Working out in the heat can be uncomfortable, reduce performance and lead to illness. Be prepared ahead of this week’s hot weather with this expert advice.
We’re forecast for a stonkingly warm week, with temperatures reaching the early 30s for some parts of the UK. Which is great news for our social lives and our recently neglected BBQs, but our exercise routine is almost guaranteed to take a hit.
It’s not just because we plan on spending our evenings drinking Pimms in the garden. When we work up a sweat by simply sitting outside, the last thing we feel like doing is pushing our bodies into running, jumping or lifting – especially as we’re without air conditioned gyms at the moment.
The good news is that it’s not just our imagination: a 5K run in the blazing sun really is harder than in cool, breezy weather. “The human body is an incredibly inefficient organ, in that when we exercise only about 25% of energy is used for movement – the other 75% is used for heat production,” says Professor Mathew Wilson, head of sports medicine for HealthcareUK.
This means that the body does work harder to smash the same pace in 30°C as you would in 20°C because of this ‘thermo regulatory stress’, which adds extra cardiovascular stress. “The body is clever and sends more blood to circulate through the skin in order to cool itself, however this means less blood for your muscles and results in a higher heart rate,” explains Susie Wright, therapies manager at the Princess Grace Hospital.
“When there is high humidity too, the stress on the body increases as it means sweat does not evaporate as easily from your skin, resulting in your body temperature rising.”
Just like our brains struggle to concentrate on more than one thing at a time, the body can be too preoccupied with keeping cool to up the pace.

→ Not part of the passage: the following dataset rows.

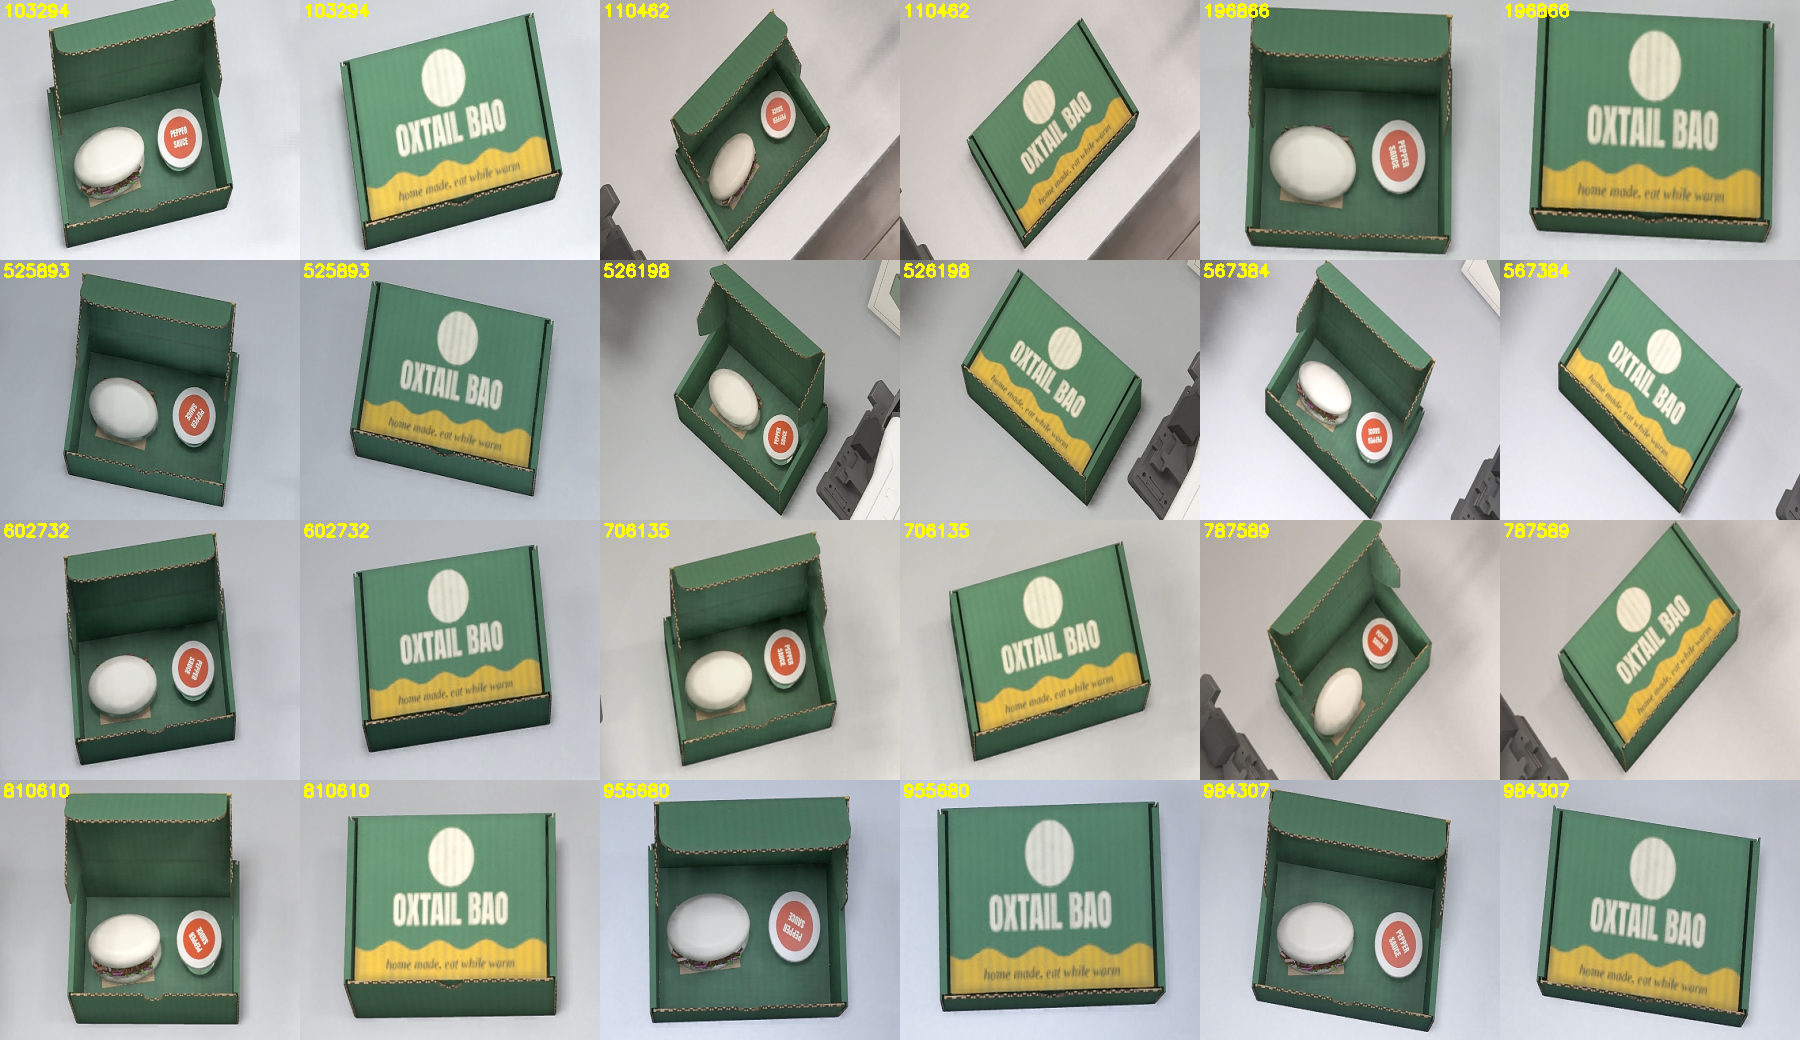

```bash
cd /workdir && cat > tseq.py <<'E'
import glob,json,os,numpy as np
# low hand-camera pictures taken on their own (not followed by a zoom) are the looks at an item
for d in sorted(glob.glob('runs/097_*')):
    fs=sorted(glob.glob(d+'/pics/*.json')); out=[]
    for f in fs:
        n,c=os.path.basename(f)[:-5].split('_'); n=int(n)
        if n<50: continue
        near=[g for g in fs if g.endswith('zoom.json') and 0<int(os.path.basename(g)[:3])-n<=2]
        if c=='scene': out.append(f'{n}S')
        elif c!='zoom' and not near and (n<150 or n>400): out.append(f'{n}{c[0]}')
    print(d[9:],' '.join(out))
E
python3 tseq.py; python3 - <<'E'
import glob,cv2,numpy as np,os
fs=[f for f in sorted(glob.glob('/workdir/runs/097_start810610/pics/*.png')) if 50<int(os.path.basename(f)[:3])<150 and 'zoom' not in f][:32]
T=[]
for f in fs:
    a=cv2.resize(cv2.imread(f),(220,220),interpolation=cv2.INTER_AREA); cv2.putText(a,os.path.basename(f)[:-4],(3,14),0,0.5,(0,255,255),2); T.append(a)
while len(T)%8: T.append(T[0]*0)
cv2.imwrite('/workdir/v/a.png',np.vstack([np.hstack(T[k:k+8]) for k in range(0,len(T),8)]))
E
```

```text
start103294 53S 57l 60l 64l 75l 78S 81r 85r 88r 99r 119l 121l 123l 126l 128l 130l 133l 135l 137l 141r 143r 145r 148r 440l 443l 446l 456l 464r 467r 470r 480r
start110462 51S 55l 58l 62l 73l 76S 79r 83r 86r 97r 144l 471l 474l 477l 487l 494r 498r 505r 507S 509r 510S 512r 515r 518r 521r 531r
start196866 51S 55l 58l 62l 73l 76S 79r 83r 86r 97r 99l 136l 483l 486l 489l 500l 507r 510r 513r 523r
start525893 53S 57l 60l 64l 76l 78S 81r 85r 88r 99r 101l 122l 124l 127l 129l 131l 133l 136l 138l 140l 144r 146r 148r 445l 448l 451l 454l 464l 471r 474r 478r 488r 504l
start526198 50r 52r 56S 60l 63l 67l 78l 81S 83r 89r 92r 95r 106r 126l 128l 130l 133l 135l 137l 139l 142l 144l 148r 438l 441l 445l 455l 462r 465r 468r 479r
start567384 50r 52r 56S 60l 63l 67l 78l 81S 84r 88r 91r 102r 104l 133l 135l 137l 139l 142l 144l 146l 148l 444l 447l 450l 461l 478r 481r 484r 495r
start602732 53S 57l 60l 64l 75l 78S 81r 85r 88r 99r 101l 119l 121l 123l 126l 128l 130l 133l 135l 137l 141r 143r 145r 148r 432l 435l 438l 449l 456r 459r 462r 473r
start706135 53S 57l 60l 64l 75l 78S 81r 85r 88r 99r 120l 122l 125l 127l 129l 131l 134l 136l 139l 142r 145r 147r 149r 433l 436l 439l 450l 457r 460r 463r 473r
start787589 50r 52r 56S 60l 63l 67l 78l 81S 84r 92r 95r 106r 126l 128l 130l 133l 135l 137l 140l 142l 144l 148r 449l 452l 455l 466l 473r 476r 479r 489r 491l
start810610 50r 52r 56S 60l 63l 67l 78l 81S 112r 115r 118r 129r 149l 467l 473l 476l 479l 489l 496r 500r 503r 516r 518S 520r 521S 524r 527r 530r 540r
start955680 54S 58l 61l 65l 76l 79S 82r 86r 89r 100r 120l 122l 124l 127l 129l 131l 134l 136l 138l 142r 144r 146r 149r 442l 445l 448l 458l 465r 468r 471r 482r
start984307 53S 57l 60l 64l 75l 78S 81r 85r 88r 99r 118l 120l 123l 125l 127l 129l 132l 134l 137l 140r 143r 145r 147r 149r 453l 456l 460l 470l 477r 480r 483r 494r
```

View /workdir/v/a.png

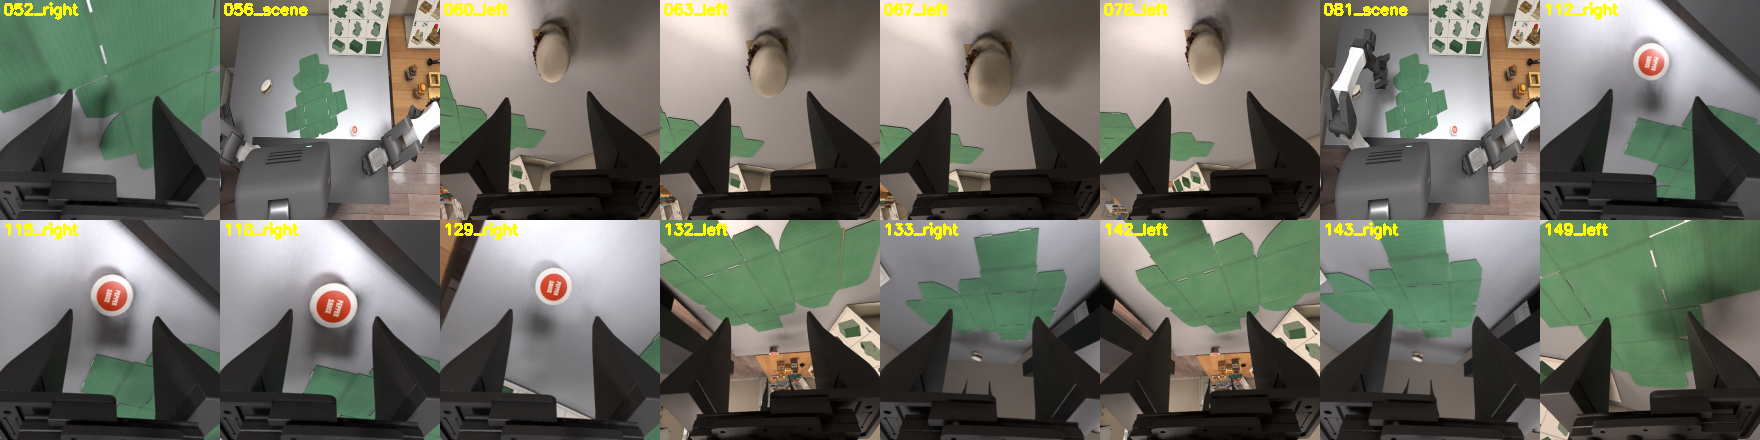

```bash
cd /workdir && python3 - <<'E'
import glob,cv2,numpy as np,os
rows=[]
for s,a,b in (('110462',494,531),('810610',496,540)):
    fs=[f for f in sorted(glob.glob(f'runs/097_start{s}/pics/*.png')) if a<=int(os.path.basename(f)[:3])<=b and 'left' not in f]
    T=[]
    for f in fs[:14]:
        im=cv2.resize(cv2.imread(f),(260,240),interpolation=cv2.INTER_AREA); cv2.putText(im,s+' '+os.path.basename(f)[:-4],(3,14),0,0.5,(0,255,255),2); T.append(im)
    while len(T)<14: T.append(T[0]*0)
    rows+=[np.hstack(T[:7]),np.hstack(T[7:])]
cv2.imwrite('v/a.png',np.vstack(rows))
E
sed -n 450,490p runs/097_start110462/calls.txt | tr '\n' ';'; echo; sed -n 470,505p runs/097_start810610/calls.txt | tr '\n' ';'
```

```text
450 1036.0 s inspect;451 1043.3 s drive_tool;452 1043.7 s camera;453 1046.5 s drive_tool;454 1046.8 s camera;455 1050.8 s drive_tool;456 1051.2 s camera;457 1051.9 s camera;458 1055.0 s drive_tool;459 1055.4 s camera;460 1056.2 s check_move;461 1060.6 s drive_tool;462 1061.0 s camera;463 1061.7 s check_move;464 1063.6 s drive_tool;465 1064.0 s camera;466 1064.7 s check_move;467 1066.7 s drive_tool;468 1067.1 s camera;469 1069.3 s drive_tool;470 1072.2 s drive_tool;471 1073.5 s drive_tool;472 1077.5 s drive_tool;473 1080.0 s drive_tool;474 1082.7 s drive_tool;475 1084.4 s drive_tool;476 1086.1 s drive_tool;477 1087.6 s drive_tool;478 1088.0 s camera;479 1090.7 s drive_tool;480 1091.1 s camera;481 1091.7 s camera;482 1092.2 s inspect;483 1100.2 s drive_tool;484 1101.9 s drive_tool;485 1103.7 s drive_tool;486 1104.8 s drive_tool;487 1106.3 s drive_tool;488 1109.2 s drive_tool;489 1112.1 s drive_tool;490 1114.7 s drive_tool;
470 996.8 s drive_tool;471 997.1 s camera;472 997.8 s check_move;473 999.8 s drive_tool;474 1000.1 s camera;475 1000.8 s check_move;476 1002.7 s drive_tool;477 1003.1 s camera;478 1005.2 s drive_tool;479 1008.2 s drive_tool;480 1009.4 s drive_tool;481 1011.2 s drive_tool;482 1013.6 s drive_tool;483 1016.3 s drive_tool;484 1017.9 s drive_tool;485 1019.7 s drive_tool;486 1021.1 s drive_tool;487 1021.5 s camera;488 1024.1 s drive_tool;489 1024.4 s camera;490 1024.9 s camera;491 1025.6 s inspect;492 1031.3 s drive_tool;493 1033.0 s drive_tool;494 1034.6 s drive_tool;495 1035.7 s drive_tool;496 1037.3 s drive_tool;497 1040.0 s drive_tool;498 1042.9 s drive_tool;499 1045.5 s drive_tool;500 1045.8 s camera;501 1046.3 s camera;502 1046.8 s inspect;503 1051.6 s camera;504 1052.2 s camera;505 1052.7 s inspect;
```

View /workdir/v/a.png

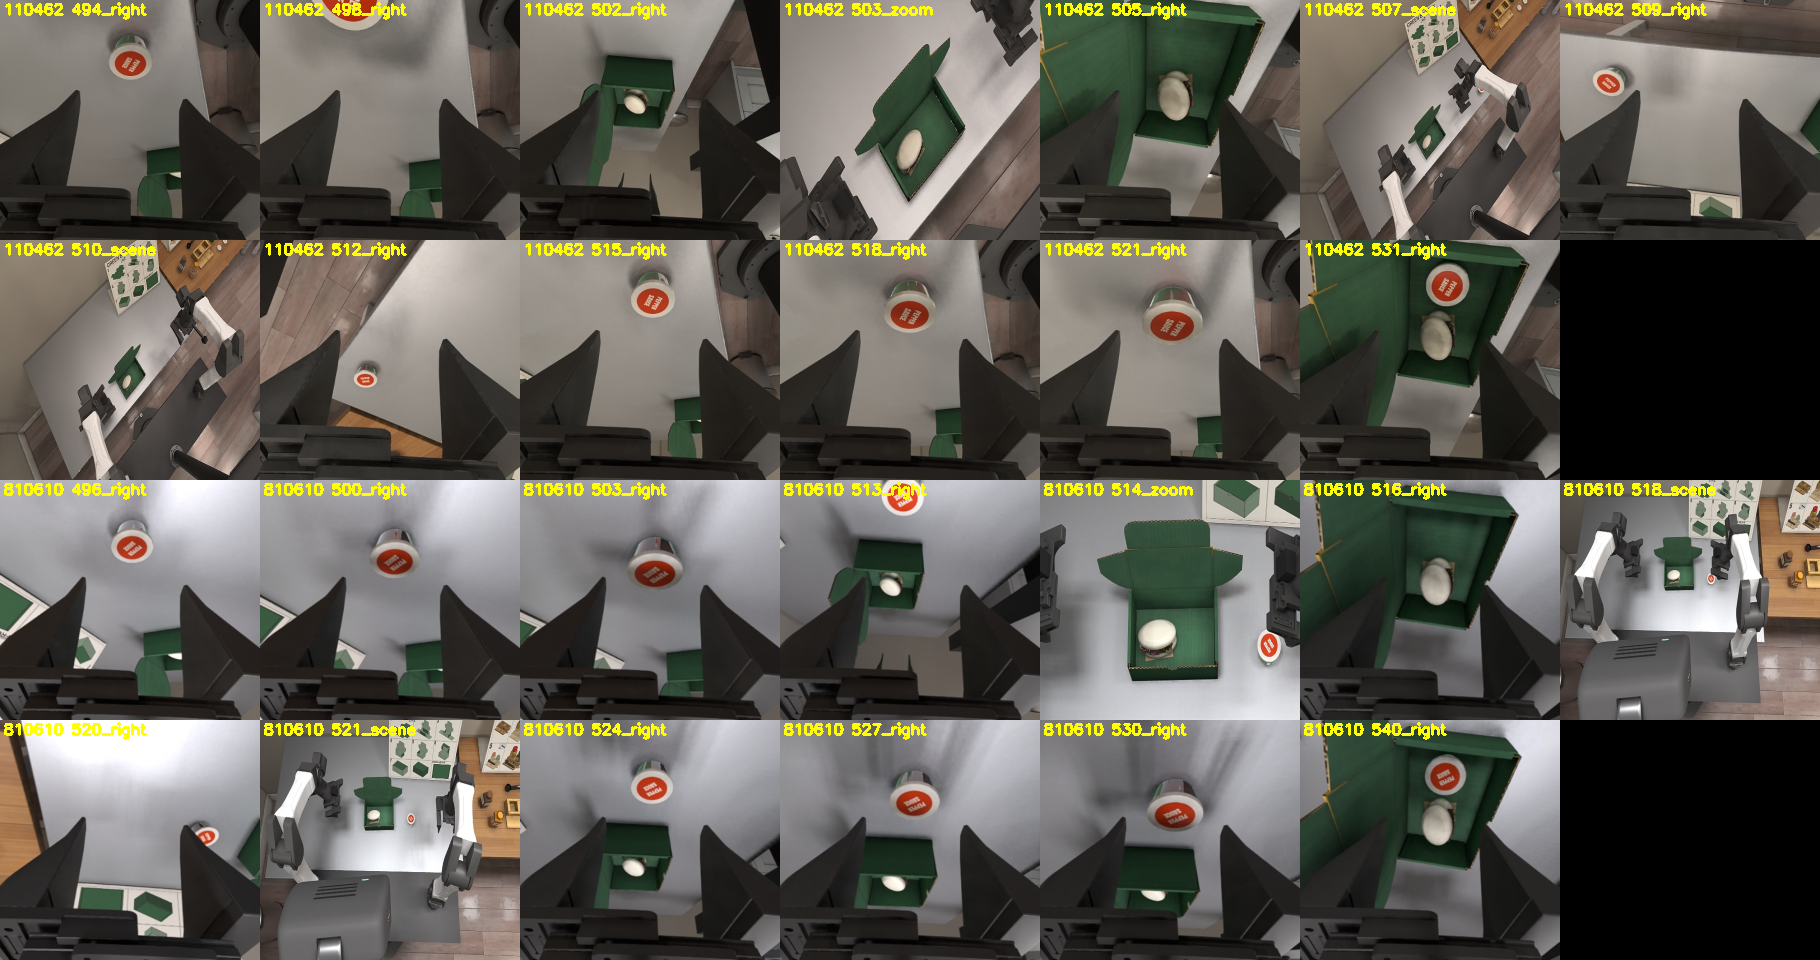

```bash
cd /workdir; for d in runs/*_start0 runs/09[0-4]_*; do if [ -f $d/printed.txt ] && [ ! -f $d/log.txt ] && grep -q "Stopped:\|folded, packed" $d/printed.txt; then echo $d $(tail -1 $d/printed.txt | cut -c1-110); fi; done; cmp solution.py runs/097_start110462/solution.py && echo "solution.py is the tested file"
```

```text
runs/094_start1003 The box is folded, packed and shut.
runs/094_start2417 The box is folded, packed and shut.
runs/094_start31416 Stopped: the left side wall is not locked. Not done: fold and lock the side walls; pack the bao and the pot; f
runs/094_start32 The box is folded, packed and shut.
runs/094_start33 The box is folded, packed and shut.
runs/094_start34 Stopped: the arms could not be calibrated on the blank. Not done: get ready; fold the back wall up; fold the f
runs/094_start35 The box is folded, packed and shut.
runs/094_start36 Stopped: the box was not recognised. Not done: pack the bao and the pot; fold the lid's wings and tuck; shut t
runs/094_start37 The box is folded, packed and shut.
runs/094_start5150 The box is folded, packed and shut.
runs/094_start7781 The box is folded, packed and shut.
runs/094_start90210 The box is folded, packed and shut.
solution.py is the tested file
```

Meaning if you do push harder, your body will be working in overtime.
However, if you enjoy exercising and want to get all of the amazing benefits of moving you body, we of course wouldn’t recommend just stopping your workouts for the summer months because of the heat. But it is important to make modifications to how we train. “If you don’t take extra care when exercising in hot weather, the body can suffer heat related illness,” says Susie. “The most common symptoms of heat illness are muscle cramps, vomiting, nausea, weakness, headaches, fainting, altered mental states, sweating and cold, clammy skin.”
Of course, extra hydration is crucial. But when it comes to switching up your workout routine, Susie says that the changes should simply start with the time you exercise – avoiding midday sun and picking shaded areas. “We simply need to minimise heat exposure,” adds Dr Wilson. “It sounds really stupid to say, but don’t go for a run in the heat of the day, when the sun is strongest.”
Then, consider switching up the type of exercise you’re doing. Professor Wilson explains that doing strengthening or muscular training in the heat can actually boost your performance. “In anything from the 1500 meter to marathon length runs, we see a drop in performance of up to 5%. But in strength and power sports, like 100 metres or 200 metres, we see great times in the heat.”
That’s because muscles thrive when they’re warm, so being able to be flexible with your workout routine is important. “Doing short bursts of exercise is better than long sessions during hot weather,” says Susie. “Remember that a 20 minute workout has positive health effects and it is the number of days you exercise that matters most. If you normally run, consider a brisk walk instead, and yoga and pilates are good forms of exercise to consider.”
The most important takeaway of all of this is to show your body a bit of compassion. It’s annoying that you might not be running as fast or lifting as heavy or jumping as high, but it’s not your fault that there are external factors working against you. “Exercising in hot weather puts extra stress on the body – so just know that less is more,” agrees Susie. “If you experience any symptoms of heat related illness, stop exercising and seek air-conditioned comfort fast. If symptoms persist, you should seek medical advice.”
We’ll be bookmarking the weather forecast, checking it regularly, planning accordingly and probably taking some extra rest days to have picnics in the park.